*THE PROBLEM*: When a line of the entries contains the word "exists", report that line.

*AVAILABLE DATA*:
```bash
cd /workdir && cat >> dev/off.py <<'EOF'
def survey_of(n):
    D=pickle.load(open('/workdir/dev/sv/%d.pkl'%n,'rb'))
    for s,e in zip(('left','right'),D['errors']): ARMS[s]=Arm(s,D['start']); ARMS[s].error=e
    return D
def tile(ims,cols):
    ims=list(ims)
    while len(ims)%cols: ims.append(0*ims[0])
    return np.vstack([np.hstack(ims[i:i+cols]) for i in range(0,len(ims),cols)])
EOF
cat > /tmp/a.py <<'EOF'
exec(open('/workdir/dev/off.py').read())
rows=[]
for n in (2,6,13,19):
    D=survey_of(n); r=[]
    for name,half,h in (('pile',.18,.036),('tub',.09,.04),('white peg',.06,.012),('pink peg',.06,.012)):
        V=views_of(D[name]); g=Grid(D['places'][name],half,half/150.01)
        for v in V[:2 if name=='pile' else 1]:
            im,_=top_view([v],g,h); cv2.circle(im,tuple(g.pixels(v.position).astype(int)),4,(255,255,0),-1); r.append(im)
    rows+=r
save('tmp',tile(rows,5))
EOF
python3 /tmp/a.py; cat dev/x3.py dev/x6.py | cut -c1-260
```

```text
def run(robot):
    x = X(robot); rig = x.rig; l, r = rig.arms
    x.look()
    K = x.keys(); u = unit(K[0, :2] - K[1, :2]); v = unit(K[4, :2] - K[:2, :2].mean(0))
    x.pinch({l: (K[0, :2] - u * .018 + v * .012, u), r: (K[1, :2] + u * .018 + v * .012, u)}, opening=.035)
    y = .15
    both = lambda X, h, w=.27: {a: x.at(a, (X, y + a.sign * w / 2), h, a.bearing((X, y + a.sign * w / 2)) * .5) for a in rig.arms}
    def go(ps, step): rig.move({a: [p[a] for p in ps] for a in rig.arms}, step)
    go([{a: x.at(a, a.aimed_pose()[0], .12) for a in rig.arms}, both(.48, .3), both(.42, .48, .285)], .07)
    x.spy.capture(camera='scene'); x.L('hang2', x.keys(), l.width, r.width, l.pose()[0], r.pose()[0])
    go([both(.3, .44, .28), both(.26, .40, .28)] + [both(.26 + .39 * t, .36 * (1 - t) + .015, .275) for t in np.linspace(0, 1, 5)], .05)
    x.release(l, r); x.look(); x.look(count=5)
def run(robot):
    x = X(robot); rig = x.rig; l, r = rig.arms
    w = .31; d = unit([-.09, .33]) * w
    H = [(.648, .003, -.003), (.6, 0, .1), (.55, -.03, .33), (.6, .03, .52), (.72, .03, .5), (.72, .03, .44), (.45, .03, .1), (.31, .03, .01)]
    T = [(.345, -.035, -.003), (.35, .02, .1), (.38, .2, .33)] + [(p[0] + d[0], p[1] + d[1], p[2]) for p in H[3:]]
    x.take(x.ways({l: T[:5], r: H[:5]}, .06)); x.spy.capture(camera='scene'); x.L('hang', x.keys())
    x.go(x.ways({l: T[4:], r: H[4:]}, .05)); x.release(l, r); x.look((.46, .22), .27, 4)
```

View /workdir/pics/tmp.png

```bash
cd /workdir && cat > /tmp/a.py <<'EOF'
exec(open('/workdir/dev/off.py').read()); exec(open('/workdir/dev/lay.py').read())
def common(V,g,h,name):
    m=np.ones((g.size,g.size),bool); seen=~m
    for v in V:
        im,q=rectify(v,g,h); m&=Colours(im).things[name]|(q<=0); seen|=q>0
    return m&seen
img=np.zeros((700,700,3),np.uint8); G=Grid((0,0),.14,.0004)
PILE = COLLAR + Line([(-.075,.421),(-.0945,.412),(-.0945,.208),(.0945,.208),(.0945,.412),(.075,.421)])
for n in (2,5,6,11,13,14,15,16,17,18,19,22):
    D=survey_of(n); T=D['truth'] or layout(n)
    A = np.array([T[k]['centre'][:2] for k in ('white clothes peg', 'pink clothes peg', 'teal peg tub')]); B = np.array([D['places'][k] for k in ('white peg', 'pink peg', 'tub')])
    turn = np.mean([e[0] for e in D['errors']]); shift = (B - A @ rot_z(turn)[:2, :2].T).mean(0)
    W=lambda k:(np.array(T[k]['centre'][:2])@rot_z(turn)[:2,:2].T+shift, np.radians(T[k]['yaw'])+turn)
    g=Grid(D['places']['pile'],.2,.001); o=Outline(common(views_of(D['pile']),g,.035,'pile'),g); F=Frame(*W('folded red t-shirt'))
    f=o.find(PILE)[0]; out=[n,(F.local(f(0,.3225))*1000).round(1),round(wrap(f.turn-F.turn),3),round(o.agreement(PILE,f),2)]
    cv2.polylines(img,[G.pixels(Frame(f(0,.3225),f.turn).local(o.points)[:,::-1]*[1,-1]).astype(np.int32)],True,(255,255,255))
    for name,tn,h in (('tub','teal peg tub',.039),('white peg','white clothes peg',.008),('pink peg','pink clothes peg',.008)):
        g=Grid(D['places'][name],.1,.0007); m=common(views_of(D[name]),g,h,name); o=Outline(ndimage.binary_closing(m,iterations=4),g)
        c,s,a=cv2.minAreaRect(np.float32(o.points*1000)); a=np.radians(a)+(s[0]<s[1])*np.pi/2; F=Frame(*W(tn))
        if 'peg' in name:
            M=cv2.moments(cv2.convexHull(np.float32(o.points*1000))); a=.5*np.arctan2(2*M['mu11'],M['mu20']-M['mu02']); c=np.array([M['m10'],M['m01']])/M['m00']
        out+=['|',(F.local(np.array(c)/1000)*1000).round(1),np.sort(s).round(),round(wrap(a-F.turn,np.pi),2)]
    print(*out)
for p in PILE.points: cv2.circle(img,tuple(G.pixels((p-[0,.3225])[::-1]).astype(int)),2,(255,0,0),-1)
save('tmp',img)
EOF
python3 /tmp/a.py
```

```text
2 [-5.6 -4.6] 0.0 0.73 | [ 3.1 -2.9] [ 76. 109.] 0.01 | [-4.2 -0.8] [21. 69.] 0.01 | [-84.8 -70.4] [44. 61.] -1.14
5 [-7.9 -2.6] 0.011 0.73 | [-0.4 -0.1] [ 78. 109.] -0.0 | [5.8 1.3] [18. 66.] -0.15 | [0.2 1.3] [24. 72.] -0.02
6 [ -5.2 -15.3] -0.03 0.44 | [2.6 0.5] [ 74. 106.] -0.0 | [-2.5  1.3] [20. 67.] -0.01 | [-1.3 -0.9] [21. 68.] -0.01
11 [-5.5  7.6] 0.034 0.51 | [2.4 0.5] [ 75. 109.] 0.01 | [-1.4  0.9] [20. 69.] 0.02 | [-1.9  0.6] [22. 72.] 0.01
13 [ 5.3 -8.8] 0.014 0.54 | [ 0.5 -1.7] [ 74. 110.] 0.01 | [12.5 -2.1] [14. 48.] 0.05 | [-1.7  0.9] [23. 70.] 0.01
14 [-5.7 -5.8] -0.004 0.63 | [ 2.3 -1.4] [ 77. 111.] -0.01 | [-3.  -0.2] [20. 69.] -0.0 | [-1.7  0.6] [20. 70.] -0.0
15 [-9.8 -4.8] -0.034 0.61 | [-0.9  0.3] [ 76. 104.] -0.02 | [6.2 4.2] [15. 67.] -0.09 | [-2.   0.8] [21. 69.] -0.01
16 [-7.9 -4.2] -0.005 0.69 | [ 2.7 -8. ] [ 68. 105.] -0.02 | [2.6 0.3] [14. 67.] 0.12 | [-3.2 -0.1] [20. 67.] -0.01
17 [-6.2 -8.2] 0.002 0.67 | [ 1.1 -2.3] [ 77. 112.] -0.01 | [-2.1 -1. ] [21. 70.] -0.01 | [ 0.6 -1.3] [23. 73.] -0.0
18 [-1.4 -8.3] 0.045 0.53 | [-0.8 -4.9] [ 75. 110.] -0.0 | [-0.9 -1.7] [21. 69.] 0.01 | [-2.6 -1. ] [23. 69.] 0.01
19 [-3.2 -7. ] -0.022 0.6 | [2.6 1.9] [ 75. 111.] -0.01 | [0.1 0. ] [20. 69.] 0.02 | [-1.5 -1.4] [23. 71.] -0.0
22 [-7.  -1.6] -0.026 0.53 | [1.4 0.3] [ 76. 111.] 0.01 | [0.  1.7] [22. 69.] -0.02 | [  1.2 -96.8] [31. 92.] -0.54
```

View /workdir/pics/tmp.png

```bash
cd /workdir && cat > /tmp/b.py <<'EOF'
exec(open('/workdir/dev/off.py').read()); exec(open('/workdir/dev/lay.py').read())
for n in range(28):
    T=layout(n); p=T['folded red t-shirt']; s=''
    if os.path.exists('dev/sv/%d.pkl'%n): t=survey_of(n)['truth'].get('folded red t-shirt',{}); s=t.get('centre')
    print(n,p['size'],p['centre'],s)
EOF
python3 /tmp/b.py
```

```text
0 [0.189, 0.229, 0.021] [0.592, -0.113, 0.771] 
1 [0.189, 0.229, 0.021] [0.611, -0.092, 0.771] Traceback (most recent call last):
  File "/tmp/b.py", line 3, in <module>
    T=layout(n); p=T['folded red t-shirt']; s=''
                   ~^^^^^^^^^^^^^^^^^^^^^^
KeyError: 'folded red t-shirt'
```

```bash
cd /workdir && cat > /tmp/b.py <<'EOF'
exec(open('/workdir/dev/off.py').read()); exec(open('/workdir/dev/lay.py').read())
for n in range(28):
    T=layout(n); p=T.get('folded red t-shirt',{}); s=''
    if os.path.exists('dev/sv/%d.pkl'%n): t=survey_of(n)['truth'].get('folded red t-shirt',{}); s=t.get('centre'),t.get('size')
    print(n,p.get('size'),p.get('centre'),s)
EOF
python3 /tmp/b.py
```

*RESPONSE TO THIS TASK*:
    if os.path.exists('dev/sv/%d.pkl'%n): t=survey_of(n)['truth'].get('folded red t-shirt',{}); s=t.get('centre')
    if os.path.exists('dev/sv/%d.pkl'%n): t=survey_of(n)['truth'].get('folded red t-shirt',{}); s=t.get('centre'),t.get('size')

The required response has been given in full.